Given all that, it’s perhaps not surprising that Carr should emerge last week with a Wall Street Journal piece arguing the e-book bubble may have burst.
“Half a decade into the e-book revolution …,” he writes, “the prognosis for traditional books is suddenly looking brighter. Hardcover books are displaying surprising resiliency. The growth in e-book sales is slowing markedly. And purchases of e-readers are actually shrinking, as consumers opt instead for multipurpose tablets. It may be that e-books, rather than replacing printed books, will ultimately serve a role more like that of audio books—a complement to traditional reading, not a substitute.”
Carr may miss the point when it comes to e-readers — of course, sales have declined since the advent of the tablet, which is a far more versatile (and, in its way, revolutionary) machine — but his other arguments are harder to dismiss.

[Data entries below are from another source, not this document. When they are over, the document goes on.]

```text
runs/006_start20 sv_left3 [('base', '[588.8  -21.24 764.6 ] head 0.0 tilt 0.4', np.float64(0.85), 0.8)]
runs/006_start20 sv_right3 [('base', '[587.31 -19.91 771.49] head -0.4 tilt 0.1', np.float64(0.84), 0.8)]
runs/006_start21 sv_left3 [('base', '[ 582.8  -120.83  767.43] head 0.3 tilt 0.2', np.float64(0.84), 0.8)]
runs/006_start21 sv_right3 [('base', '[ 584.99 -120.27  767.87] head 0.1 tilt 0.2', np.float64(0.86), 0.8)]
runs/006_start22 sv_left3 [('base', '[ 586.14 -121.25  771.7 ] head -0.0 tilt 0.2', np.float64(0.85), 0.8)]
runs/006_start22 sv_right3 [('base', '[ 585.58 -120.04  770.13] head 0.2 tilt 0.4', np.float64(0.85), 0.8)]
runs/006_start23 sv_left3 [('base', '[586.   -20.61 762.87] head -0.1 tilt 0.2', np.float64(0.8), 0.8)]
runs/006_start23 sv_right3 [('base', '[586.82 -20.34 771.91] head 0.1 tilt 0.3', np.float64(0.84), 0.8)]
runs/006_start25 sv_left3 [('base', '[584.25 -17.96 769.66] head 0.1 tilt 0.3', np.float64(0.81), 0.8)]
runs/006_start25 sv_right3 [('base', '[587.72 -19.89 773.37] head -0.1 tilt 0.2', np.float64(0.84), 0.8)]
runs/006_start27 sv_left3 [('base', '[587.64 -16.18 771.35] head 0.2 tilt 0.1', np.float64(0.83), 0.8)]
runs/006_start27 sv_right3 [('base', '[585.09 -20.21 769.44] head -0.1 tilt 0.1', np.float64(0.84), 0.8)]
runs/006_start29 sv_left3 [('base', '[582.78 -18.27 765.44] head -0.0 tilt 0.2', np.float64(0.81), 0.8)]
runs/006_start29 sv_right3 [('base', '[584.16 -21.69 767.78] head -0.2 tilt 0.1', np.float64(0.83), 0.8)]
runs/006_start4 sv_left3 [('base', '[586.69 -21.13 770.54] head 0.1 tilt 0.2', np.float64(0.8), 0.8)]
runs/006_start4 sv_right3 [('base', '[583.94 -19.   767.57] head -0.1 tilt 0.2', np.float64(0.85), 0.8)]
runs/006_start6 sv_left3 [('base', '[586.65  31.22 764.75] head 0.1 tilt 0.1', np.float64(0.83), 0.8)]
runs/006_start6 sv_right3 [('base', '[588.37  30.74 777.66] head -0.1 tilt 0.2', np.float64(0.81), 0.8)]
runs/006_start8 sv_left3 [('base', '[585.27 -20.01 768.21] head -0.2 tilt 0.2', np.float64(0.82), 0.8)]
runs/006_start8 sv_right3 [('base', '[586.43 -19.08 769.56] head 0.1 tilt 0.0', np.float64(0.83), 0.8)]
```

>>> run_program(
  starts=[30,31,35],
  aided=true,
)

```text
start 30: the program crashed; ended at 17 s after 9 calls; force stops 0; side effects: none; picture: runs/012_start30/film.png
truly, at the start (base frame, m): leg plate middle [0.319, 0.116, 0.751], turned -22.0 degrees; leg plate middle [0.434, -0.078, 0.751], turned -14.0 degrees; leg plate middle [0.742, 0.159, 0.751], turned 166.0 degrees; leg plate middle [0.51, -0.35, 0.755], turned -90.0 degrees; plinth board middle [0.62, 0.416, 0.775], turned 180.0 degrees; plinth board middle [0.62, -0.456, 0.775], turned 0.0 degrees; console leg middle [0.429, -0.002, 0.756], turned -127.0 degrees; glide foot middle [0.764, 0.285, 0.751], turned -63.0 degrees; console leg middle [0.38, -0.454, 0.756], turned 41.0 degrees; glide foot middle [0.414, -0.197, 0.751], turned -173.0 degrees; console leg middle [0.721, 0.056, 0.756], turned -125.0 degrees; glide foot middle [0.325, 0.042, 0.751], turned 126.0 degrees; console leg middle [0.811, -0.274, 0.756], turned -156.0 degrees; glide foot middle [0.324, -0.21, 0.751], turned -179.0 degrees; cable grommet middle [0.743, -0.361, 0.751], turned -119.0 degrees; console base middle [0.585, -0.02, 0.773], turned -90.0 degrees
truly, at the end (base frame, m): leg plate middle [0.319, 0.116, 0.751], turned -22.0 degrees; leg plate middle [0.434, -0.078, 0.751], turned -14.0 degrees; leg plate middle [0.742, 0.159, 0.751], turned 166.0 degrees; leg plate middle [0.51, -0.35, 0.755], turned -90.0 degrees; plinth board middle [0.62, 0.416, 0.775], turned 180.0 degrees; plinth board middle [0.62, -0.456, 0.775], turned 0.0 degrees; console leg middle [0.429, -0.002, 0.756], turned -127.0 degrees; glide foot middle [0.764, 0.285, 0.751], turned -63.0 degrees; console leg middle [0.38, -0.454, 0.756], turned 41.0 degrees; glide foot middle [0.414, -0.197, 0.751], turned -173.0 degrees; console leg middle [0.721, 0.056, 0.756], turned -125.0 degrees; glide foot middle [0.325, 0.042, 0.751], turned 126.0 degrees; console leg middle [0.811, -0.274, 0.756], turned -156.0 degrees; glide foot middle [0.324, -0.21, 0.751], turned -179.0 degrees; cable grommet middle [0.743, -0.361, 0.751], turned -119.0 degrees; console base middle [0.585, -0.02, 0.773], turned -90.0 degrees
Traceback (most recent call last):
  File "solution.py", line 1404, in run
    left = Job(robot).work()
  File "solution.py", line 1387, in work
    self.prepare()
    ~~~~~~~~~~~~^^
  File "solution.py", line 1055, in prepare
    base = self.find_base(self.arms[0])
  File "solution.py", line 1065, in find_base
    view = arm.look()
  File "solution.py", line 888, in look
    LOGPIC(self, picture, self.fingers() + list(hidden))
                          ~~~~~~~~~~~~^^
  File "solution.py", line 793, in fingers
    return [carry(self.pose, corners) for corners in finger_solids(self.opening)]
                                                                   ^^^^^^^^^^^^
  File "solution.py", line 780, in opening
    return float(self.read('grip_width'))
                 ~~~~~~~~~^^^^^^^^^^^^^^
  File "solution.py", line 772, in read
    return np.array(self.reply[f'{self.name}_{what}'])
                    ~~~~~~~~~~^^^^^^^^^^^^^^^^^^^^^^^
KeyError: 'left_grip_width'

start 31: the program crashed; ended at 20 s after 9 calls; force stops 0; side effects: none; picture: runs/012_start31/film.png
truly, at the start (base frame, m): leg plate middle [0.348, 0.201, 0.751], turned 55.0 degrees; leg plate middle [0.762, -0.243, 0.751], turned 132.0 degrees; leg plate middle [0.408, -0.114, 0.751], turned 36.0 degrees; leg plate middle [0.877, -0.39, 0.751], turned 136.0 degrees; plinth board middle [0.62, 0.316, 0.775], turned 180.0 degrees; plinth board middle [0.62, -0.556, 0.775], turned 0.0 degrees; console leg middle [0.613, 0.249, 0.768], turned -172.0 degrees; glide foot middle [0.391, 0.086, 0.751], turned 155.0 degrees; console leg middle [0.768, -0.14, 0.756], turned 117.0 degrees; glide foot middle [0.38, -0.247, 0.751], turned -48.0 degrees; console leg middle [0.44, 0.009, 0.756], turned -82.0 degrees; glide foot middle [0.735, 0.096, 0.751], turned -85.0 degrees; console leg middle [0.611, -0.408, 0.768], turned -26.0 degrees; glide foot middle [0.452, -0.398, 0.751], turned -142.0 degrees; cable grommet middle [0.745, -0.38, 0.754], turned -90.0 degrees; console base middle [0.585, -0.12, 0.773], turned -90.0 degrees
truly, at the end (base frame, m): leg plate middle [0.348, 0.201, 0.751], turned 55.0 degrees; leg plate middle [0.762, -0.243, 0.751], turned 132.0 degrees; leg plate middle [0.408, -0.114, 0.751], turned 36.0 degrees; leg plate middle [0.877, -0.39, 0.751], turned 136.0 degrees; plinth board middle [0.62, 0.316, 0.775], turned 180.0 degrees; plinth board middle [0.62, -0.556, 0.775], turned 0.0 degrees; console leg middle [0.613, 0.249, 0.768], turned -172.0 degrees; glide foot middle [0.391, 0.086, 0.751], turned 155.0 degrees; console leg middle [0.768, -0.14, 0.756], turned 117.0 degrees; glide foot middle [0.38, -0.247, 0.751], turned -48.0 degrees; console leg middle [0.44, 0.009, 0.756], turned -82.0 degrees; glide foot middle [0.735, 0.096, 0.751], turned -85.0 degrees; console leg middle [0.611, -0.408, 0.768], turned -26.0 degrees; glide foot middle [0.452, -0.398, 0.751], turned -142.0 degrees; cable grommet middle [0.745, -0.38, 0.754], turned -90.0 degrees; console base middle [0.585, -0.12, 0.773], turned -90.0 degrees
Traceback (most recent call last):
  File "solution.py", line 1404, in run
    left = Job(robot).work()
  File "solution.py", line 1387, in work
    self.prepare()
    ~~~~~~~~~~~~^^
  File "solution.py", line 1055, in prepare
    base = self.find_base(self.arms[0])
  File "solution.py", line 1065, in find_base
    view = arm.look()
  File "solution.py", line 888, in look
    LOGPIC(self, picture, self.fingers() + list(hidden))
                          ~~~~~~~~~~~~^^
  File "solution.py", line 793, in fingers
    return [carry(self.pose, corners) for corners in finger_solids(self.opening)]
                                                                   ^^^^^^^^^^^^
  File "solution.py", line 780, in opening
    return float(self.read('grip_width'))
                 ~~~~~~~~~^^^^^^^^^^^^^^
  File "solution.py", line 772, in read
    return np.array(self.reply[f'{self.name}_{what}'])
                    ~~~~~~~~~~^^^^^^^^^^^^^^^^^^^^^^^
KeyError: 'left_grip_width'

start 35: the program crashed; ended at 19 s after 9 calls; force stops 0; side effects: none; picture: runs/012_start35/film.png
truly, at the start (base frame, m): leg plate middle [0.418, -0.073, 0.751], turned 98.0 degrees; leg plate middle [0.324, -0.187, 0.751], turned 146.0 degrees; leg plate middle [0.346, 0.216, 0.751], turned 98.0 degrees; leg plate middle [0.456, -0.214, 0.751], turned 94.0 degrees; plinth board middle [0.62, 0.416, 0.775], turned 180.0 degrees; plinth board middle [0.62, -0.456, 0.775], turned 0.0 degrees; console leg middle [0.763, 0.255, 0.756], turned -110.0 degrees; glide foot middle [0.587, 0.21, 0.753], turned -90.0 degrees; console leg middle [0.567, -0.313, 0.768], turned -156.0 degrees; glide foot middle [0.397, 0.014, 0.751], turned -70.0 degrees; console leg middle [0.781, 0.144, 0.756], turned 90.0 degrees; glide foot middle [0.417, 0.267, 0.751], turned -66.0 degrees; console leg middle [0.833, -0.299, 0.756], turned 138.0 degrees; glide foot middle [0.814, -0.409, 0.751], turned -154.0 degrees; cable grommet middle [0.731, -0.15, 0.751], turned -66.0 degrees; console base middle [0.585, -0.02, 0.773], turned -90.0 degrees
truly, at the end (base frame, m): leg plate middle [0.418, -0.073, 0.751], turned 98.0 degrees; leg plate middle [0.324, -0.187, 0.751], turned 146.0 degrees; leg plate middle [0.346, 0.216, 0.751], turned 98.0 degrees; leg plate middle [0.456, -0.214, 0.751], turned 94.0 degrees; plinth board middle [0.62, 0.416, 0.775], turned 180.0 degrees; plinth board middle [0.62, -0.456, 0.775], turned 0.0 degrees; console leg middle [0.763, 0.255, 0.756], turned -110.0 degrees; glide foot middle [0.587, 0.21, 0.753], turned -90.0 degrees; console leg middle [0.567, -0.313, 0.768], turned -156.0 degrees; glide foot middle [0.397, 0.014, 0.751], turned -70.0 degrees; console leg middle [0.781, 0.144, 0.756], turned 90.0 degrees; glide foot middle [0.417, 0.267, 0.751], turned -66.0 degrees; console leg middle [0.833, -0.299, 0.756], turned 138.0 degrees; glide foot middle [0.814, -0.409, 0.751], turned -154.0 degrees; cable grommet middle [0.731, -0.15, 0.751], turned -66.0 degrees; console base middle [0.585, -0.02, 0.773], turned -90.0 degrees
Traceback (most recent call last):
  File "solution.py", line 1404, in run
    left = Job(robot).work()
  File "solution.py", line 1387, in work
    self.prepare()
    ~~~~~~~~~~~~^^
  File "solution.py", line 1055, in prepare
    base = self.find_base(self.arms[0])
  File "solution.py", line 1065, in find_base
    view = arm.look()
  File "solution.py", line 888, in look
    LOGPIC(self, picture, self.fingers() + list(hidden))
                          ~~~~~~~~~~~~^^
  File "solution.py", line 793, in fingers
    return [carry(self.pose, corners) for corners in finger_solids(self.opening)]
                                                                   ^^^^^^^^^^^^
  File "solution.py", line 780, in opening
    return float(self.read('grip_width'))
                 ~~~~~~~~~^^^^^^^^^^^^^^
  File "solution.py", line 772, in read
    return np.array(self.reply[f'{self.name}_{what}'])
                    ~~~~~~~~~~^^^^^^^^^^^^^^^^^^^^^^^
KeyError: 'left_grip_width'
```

“From the start,” he observes, “e-book purchases have skewed disproportionately toward fiction, with novels representing close to two-thirds of sales. Digital best-seller lists are dominated in particular by genre novels, like thrillers and romances. Screen reading seems particularly well-suited to the kind of light entertainments that have traditionally been sold in supermarkets and airports as mass-market paperbacks.”
What he means is that e-books have filled a niche in the publishing landscape, rather than eating it alive. This echoes my own (admittedly anecdotal) experience, which is that I download what we might call secondary titles — in other words, books I don’t necessarily intend to keep.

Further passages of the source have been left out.